Últimamente
se oye mucho por ahí una palabreja que parece rebosar pedantería por los cuatro
costados (si es que las palabras tienen costados, claro). Pero así son las
modas y el término procrastinación se
está convirtiendo en una de esas palabras que se comienzan a utilizar en nuestra
sociedad como algo innovador.
Pero
pocas cosas hay en este mundo que sean más viejas que el “dejar para mañana lo que puedas hacer hoy”. Efectivamente,
procrastinar consiste en aplazar alguna tarea,
trabajo u obligación que tenemos pendiente. Todos y cada uno de nosotros
alguna vez en nuestra vida lo hemos sido, aunque sea por un pequeño espacio de
tiempo.
La
vagancia es normal porque, antes o después, a todos nos entra ese momento de
negación a ponernos en marcha o enredarnos con otras cosas antes que aquello
que de verdad tenemos que hacer. Dicho de otro modo, ¿cuántos de nosotros hemos
“requetelimpiado” o “requetecolocado” nuestra casa o nuestra
habitación antes de ponernos a estudiar o trabajar? Ante la obligación, muchas
veces, sentimos la necesidad incontrolable de saltárnosla sólo por el hecho de
revelarnos contra nuestras (a veces propias) imposiciones.
El
problema viene cuando la procrastinación o el aplazamiento se convierte en un
hábito y nos encontramos en una rutina constante de esperar al último momento
para cumplir con nuestros objetivos. A menudo, esto viene causado porque cada
vez que nos hemos encontrado en una situación de este tipo hemos ido
aprendiendo que podemos cumplir con nuestras obligaciones y, casi siempre, lo
conseguimos hacer medianamente bien.
En
realidad esto no es más que un autoengaño. No sólo no lo hacemos bien sino de
una manera pasable que nos libere de
una bronca o de un despido. Además, se crea en nosotros un estado de ansiedad
por el hecho de enredarnos en una situación tan estresante como innecesaria.

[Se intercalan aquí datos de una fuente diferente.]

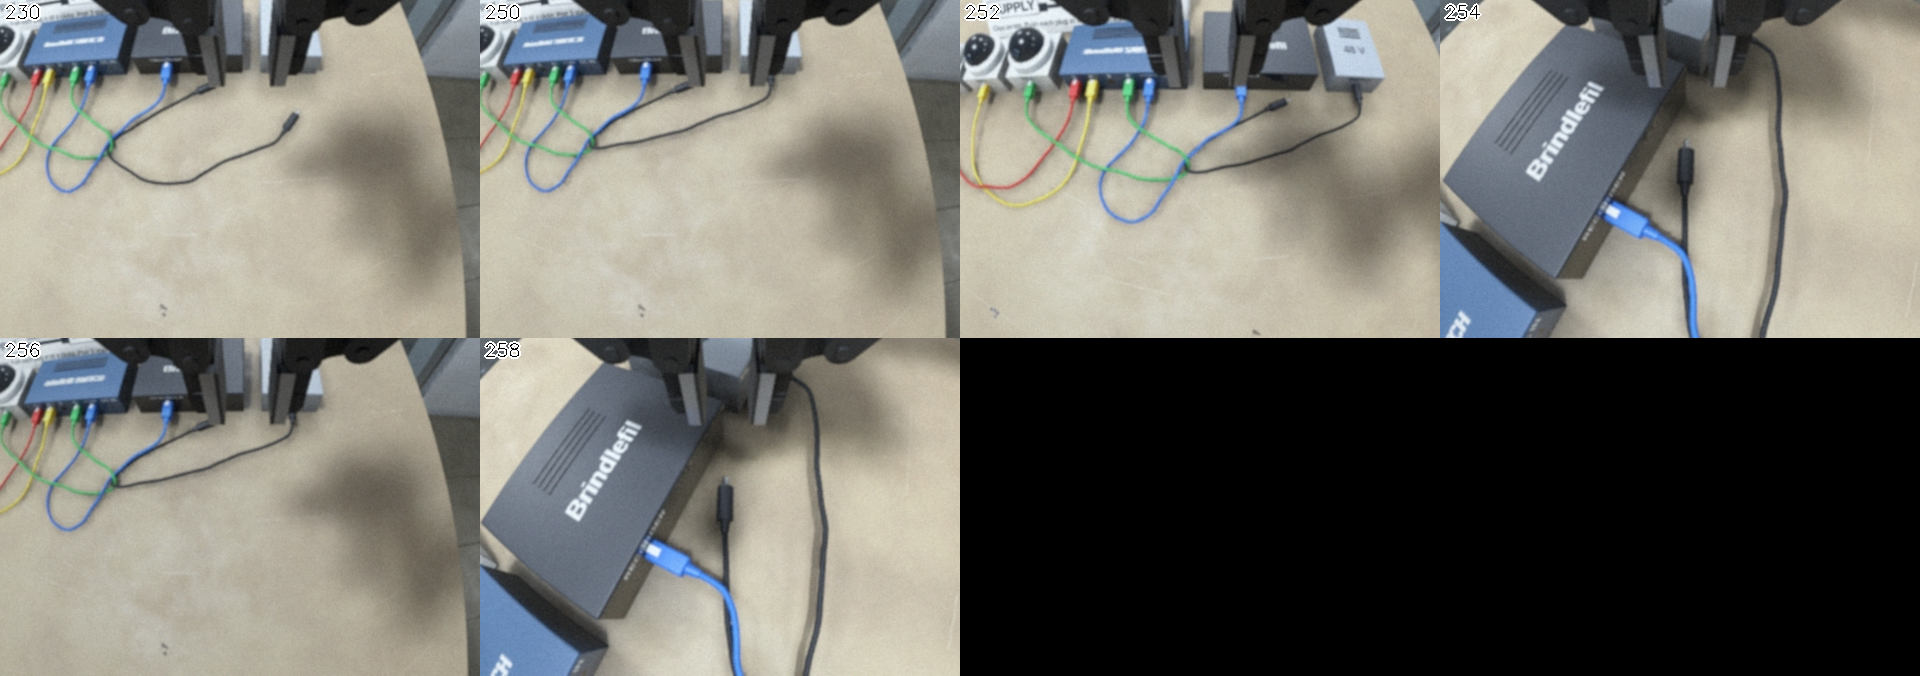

Este estado de ansiedad hace que se active nuestro organismo y que la sensación
sea parecida a la de encontrarnos en una competición. El hecho de trabajar
contrarreloj hace que nuestra motivación aumente. Percibimos que los resultados
llegarán pronto y que si lo conseguimos tener a punto justo a tiempo nos
sentiremos victoriosos y se mezclará en nosotros una sensación de alivio, miedo
y orgullo.
El
autoengaño viene cuando creemos que necesitamos trabajar bajo presión porque
así estamos más inspirados o sacamos las mejores cualidades de nosotros mismos.
Y es aquí cuando este tipo de comportamiento comienza a convertirse en rutina.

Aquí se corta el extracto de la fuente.